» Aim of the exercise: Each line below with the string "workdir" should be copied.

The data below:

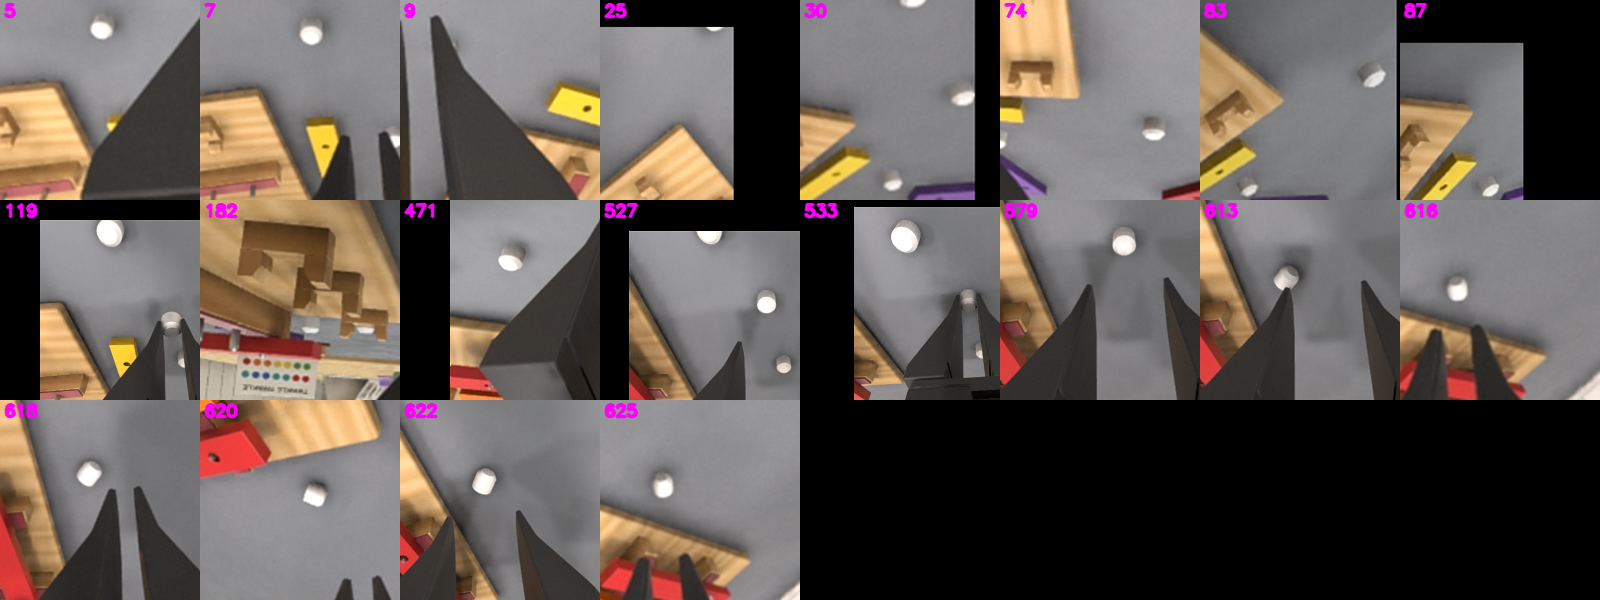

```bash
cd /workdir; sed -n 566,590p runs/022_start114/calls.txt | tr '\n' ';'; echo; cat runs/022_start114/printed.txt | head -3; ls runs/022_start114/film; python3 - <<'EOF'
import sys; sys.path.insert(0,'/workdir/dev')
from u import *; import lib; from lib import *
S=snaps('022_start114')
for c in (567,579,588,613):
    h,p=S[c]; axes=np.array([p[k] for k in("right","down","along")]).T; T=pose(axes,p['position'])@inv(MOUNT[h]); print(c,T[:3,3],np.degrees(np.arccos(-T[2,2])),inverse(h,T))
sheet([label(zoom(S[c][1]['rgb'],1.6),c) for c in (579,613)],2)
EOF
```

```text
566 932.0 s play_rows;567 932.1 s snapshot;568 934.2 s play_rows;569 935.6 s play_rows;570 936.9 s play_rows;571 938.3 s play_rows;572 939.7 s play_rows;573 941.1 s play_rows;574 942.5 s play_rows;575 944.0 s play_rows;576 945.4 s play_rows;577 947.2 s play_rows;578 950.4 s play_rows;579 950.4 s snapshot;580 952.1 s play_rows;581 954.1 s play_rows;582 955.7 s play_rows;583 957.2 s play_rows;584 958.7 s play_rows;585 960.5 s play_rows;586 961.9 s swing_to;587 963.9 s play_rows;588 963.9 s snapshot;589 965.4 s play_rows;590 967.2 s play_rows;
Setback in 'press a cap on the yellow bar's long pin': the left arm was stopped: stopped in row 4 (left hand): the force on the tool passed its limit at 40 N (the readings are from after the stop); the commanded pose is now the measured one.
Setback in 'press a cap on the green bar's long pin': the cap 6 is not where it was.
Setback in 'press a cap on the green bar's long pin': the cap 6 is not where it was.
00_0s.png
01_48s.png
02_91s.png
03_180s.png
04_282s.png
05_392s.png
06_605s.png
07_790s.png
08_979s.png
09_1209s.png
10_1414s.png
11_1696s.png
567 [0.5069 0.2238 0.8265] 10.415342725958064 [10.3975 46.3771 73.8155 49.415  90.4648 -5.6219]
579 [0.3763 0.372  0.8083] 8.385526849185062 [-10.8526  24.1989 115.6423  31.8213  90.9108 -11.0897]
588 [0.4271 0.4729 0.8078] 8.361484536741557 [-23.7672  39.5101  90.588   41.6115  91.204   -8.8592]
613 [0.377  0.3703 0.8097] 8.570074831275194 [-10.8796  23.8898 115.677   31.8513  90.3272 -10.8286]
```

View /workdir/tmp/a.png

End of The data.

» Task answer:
cd /workdir; sed -n 566,590p runs/022_start114/calls.txt | tr '\n' ';'; echo; cat runs/022_start114/printed.txt | head -3; ls runs/022_start114/film; python3 - <<'EOF'
import sys; sys.path.insert(0,'/workdir/dev')
View /workdir/tmp/a.png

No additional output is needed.